Today’s Immigration Headlines – August 5, 2014

Largest Detention Center Proposed for Texas

“Soon, West Texas could be home to the nation’s largest shelter for unaccompanied minors who entered the U.S. illegally,” Breitbart News says.

“A proposed housing facility called the Abraham Lincoln Transitional Lodge would be able to accommodate 3,500 youths at once, according to KHOU. Its location would be just southeast of El Paso. The Texas Department of Family and Protective Services is apparently reviewing the bid for the shelter. According to the Houston Chronicle, the proposed facility’s backers have a history of investing in housing for employees of Texas’ gas and oil industry.”

Obama’s Political, Legal Obstacles

“Iowa Republican Representative Steve King made headlines over the weekend by urging his colleagues to consider ‘that ‘I’ word’—impeachment—if President Obama wields executive authority to let millions of undocumented immigrants stay in this country. Warning Obama against deciding ‘that he is simply not going to enforce any immigration law, or at least not against anybody except the felons,’ King told Fox News’ Chris Wallace, ‘If that’s not enough to bring [impeachment] about, then I don’t know what would be,’” Josh Eidelson at Businessweek says.

“But is it? As I wrote last month, legal scholars say the president has the discretion to go much farther than he’s likely to choose, given his political constraints. That could include granting ‘deferred action’—temporary relief from the threat of deportation and the opportunity to get a work visa—to most of the estimated 11 million undocumented immigrants currently in the U.S.”

Obama Continues Moving Toward Broad Amnesty Declaration

“With Congress mired in dysfunction over immigration, President Barack Obama says he’ll do what he can to sidestep the legislative logjam. One possibility: using presidential authority to remove the threat of possible deportation for a few million immigrants living illegally in the country, a step that conservatives decry as amnesty,” CNN says.

Tough GOP Immigration Bills Draw Reaction

“The tough immigration bills passed by the Republican-led House on Friday are unlikely to become law, but they are drawing intense reactions from all sides,” says.

“And some Republicans are praising the House’s new leadership team — Majority Whip Steve Scalise, R-Jefferson, and Majority Leader Kevin McCarthy, R-Calif. — for responding to revolt by tea-party members who refused to support the original Republican bill Thursday (July 31). Scalise and McCarthy worked with the original bill’s opponents Thursday and Friday (Aug. 1) to draft two new measures that Republicans says put the House on the side of better immigration enforcement, but critics label them as cruel and unworkable.”

avatar About Dan Stein

Dan is FAIR's President after joining the organization in 1982. He has testified more than 50 times before Congress, and been cited in the media as "America's best known immigration reformer." Dan has appeared on virtually every significant TV and radio news/talk program in America and, in addition to being a contributing editor to, has contributed commentaries to a vast number of print media outlets.

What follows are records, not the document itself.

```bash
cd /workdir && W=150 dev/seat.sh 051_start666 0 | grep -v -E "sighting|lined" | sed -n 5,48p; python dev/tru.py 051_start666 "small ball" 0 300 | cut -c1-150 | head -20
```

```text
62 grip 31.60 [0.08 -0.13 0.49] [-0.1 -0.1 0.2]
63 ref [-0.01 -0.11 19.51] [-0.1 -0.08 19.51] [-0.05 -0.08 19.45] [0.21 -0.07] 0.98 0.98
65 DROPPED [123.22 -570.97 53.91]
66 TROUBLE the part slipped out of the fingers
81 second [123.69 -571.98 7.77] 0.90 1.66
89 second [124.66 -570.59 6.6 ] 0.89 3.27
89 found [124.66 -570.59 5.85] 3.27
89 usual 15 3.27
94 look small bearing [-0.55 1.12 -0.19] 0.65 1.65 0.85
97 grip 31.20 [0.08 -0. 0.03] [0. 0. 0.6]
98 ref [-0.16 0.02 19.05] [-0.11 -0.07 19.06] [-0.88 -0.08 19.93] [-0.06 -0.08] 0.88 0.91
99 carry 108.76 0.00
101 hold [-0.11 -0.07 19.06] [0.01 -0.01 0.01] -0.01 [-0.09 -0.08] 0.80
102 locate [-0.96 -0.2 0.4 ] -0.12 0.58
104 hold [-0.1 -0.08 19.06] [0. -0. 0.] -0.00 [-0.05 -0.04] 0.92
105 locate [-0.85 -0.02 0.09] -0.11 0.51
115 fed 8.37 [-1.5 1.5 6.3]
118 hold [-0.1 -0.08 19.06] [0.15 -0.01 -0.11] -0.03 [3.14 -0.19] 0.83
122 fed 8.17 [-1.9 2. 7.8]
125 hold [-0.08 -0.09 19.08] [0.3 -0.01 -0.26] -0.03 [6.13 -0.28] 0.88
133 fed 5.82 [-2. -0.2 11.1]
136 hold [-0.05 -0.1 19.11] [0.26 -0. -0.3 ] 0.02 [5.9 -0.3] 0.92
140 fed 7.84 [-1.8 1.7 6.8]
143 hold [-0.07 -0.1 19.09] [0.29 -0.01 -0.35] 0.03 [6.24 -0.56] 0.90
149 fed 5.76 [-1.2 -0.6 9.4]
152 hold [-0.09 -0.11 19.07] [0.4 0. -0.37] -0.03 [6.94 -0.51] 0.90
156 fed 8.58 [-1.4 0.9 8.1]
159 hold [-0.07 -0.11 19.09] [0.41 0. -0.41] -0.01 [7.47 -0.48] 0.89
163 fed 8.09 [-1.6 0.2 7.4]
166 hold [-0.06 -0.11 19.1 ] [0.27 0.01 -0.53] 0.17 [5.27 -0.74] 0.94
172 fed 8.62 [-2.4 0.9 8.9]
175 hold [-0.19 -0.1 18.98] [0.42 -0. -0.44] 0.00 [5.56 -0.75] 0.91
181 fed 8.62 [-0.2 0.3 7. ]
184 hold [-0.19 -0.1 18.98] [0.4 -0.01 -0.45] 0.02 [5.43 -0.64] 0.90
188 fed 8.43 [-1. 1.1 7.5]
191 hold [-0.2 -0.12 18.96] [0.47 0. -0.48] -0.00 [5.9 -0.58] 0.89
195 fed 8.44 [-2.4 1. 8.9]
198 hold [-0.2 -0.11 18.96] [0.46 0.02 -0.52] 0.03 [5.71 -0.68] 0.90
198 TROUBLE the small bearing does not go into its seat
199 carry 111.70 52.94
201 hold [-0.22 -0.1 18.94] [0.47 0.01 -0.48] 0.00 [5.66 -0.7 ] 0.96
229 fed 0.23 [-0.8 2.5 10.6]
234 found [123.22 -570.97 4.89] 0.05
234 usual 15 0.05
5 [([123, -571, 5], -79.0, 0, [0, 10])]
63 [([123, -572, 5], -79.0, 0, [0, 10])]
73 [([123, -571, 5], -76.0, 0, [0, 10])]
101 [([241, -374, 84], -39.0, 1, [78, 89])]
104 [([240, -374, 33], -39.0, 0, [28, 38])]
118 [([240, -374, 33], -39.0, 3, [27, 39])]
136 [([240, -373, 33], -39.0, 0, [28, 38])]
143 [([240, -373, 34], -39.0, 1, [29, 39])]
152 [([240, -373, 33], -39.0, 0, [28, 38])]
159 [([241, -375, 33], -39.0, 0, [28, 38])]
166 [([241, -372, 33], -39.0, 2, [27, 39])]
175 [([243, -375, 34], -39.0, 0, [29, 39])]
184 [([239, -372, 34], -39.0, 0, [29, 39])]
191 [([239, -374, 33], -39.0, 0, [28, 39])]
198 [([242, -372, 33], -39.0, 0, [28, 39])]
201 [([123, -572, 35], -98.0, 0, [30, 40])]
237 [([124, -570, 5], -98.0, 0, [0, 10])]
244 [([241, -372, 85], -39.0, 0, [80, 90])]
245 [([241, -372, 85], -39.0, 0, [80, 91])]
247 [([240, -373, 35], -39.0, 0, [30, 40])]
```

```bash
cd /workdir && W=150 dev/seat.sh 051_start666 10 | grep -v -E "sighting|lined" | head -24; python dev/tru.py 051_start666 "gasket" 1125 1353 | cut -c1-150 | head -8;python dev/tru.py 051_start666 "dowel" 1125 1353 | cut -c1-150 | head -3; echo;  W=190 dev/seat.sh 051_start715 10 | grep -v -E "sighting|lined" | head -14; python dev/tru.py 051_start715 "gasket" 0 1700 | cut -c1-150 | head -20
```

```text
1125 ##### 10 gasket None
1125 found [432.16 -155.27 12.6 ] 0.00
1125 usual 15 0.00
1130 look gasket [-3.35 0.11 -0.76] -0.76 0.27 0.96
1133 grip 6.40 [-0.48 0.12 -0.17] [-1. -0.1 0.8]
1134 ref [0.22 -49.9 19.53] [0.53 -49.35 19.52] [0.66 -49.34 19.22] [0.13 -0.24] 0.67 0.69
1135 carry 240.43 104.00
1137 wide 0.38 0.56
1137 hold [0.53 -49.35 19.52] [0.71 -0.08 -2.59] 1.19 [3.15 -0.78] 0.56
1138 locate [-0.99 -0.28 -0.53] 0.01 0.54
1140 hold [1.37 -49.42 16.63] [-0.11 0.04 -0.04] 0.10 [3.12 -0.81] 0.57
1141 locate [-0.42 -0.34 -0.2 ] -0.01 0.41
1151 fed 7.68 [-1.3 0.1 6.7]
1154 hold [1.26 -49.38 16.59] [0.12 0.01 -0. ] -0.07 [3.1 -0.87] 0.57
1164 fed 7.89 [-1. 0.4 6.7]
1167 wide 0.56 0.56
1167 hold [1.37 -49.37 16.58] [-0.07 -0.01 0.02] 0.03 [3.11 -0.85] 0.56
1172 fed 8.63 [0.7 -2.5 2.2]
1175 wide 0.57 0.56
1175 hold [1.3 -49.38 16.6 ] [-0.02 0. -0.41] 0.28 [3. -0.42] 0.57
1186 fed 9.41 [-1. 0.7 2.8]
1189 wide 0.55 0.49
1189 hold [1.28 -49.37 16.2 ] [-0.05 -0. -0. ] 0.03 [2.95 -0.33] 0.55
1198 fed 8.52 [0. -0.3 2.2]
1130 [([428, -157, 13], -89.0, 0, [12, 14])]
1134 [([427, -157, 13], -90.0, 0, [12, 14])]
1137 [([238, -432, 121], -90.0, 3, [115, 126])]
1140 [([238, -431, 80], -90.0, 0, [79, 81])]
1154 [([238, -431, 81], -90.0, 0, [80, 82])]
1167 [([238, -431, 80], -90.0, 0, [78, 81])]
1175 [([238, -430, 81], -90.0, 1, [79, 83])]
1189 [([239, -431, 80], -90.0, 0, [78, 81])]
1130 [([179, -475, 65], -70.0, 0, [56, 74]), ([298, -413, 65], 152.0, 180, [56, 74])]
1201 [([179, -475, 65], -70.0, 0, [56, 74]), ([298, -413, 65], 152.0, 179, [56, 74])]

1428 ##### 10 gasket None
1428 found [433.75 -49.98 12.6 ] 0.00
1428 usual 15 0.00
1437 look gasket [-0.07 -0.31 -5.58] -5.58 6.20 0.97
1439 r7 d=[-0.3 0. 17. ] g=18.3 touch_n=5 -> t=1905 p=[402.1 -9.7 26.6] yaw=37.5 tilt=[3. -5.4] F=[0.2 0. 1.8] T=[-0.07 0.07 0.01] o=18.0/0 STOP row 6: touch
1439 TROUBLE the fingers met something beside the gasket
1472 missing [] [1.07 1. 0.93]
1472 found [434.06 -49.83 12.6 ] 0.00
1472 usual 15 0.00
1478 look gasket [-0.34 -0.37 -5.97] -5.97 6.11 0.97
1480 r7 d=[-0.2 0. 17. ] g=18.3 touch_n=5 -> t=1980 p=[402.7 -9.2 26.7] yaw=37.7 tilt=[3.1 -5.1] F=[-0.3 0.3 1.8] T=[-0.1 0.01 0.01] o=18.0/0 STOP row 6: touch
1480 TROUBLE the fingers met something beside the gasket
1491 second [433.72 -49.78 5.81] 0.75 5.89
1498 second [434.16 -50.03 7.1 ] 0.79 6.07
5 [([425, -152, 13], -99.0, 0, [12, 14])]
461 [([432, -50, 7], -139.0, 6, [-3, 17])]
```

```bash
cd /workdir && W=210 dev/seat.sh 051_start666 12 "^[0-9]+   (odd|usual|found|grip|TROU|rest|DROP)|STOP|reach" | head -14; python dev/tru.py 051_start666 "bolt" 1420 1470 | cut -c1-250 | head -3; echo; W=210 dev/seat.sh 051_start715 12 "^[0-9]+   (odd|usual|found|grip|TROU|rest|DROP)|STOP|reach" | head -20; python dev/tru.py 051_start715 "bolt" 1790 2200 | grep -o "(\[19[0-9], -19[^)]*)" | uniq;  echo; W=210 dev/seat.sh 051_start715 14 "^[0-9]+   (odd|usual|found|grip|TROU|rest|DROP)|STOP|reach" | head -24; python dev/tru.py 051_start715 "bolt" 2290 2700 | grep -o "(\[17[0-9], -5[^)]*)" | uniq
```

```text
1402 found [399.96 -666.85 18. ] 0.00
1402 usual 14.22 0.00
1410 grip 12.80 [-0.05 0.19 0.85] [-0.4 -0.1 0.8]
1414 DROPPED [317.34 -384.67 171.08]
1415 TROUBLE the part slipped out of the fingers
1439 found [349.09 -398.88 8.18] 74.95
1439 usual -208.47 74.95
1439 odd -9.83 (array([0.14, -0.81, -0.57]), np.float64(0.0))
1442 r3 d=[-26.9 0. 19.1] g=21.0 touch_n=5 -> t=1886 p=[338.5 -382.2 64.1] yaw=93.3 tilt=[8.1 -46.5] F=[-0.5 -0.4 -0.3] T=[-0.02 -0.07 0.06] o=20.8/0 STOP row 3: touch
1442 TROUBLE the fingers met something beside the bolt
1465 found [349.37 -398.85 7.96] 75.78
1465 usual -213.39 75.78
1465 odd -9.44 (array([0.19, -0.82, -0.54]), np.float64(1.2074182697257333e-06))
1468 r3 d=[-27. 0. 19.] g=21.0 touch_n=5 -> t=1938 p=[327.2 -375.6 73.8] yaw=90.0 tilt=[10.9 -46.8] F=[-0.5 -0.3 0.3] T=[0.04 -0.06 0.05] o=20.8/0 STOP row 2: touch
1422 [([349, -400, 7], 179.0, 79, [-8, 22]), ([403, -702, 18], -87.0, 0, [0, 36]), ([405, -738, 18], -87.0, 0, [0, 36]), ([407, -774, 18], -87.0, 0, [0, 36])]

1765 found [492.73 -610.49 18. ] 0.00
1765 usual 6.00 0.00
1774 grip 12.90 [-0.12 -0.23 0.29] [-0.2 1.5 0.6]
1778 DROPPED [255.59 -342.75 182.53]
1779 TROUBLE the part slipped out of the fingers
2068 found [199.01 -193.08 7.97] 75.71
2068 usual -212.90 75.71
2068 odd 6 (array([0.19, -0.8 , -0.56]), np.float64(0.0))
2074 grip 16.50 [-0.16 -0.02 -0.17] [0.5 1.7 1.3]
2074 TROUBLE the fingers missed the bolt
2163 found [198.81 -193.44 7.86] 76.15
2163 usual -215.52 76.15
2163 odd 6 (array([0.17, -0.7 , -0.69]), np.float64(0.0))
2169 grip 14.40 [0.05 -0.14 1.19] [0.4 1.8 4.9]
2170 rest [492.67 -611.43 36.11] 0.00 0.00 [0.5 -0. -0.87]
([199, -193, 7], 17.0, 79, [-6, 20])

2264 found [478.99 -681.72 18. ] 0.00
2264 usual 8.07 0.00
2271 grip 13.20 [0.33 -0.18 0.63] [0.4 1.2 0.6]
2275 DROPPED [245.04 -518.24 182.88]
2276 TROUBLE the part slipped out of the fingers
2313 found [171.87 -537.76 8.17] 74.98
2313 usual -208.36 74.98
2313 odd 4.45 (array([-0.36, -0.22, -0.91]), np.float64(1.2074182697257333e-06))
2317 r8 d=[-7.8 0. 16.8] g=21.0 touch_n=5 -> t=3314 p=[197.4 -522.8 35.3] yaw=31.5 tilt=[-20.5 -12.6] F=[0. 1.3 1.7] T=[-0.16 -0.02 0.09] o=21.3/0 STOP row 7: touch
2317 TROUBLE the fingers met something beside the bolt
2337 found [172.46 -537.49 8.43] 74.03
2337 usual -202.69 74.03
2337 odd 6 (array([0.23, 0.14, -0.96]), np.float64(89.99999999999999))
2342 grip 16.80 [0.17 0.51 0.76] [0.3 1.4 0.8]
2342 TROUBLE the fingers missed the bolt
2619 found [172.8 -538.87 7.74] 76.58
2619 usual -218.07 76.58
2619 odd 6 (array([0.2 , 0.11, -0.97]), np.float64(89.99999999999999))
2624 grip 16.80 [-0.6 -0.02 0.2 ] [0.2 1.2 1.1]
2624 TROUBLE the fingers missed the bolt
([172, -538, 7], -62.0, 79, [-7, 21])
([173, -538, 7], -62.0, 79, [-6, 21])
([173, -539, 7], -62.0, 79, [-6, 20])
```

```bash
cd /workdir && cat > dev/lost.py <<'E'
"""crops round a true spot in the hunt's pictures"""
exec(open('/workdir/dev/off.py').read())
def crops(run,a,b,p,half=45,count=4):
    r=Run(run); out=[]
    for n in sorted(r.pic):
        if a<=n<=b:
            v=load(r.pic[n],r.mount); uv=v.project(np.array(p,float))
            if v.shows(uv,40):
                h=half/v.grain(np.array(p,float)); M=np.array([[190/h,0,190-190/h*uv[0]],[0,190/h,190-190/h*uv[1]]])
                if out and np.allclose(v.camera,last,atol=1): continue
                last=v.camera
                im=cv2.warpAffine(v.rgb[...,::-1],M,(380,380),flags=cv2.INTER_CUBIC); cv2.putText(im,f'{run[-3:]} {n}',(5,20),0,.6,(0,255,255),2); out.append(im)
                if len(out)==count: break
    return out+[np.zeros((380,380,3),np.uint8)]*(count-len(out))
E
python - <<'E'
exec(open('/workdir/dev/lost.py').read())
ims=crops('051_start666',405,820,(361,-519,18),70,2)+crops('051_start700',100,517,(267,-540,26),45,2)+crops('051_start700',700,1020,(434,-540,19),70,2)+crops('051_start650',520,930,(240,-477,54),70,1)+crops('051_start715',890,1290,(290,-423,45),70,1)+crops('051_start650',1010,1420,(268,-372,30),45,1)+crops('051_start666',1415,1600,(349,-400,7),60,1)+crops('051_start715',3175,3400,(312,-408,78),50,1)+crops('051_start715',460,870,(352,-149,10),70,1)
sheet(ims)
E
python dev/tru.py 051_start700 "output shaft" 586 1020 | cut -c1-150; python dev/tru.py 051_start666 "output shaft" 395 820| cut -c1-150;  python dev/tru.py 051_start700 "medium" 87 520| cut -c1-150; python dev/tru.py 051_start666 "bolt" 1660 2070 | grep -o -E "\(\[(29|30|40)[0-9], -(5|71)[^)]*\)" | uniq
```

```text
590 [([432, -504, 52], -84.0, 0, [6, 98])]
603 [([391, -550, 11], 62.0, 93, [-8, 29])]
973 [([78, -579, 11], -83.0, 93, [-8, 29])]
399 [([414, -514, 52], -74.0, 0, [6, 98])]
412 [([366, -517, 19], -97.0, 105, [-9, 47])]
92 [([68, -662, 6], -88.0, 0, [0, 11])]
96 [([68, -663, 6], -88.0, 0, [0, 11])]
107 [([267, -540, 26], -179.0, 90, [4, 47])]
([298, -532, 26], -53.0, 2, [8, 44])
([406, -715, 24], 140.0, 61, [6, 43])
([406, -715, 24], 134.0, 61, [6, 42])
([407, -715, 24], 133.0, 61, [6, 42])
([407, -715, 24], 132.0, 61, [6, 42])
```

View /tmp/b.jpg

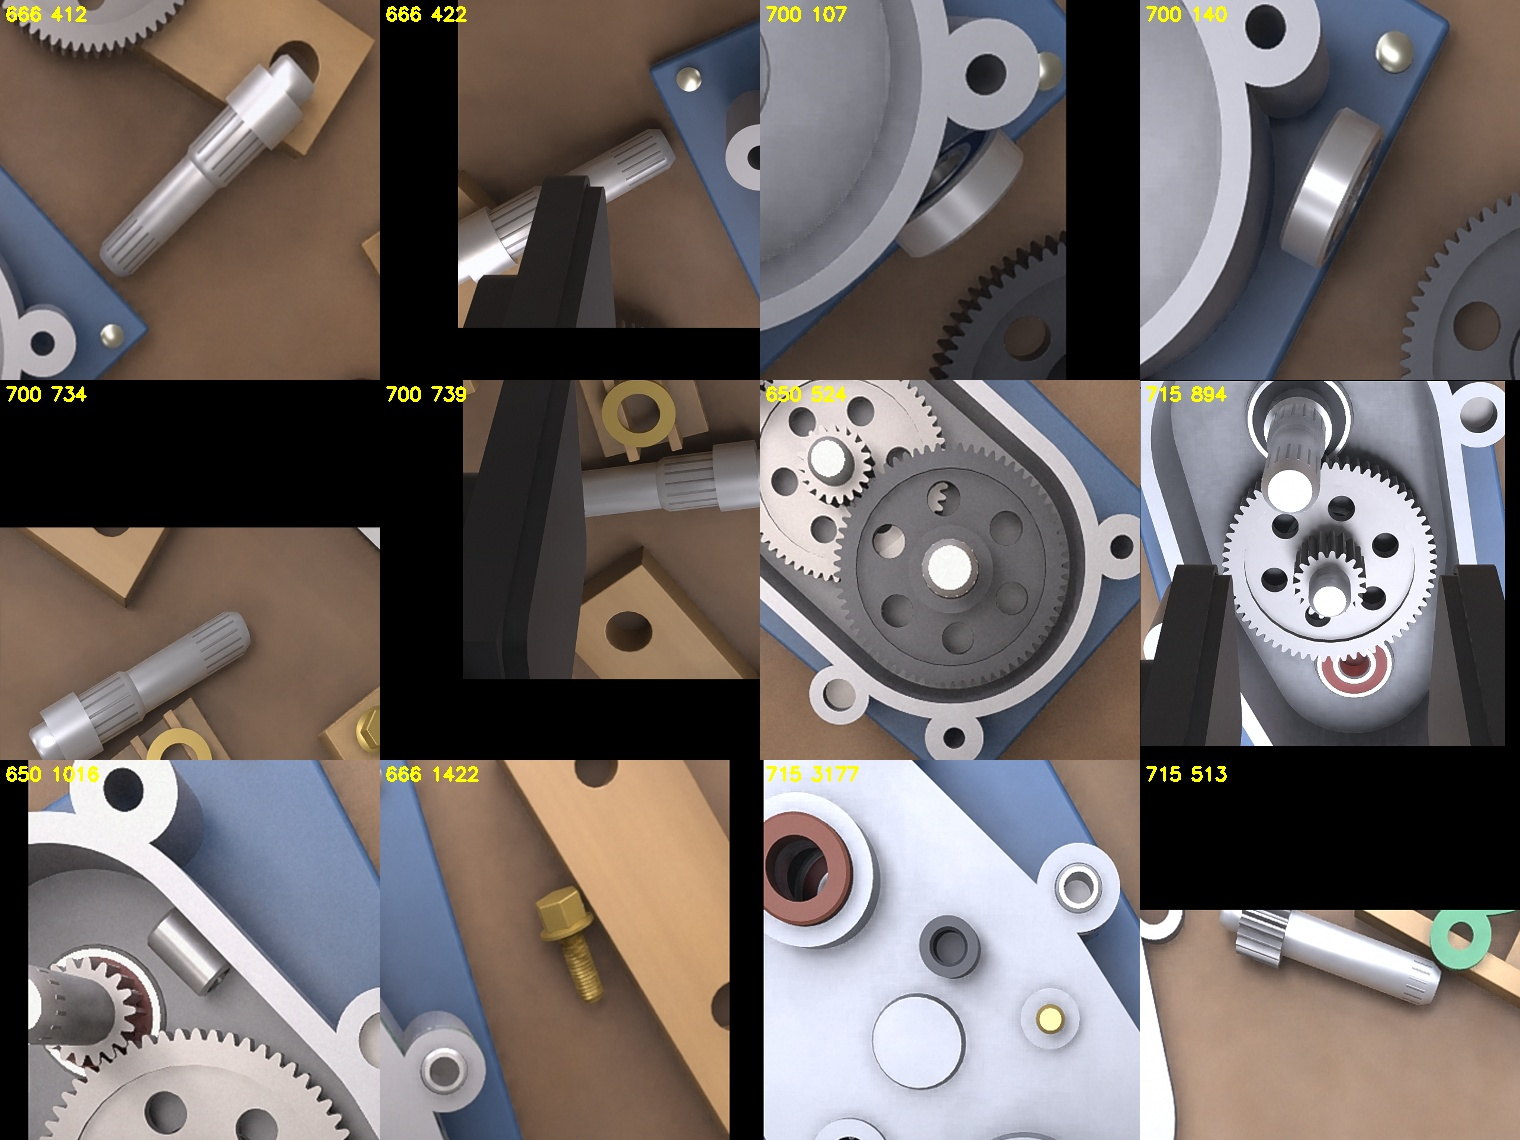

  1. avatar mobilebay says:

    So the new facility here in my state will house 3,500? Well, I suppose we should be glad. I think that number brings an end to the invasion from Central America and Mexico. They’re all here now and we can relax. The Border Patrol can continue to babysit and the National Guard can go home. We won’t have to hear politicians say, “We must secure the border,” anymore…no need to. Obama can go on with his golf games and his vacation in Martha’s Vineyard knowing “his” people have all found a home here. Wonder what’s going to happen with all those empty countries?

  2. avatar Leland says:

    In a recent column Ruben Navarrette wondered whether proponents of deportation of unaccompanied minors were “defensive” about taking that position. Actually there are people far more deserving of refugee status. Millions of Syrians live in tent cities in Lebanon, Christians are driven from their homes in many Islamic countries, and Somali children have next to nothing to eat, and it goes on all over the world.

    Can they come here? No, it’s not possible. We can try and give assistance to them there, but the world can’t move here. It’s just Mr. Navarrette’s myopic “American policy should revolve around Latinos” view that is typical of the attitude among some in this country.

    I saw a letter in the paper that said: “I realize that the US cannot offer protection to the world’s poor, but…”, and then went on to propose exactly that. If you “realize” that, and then say we should admit those very people, you’re trying to have it both ways.

    • Yes Leland

      IMO, the open border pundits have errantly [in their dysyfunction] shown their true brainless mental capabilities. If they had an ounce of foresight, they’d abandon this Central American chils abuse fiasco immediately. They won’t and I’m smiling now.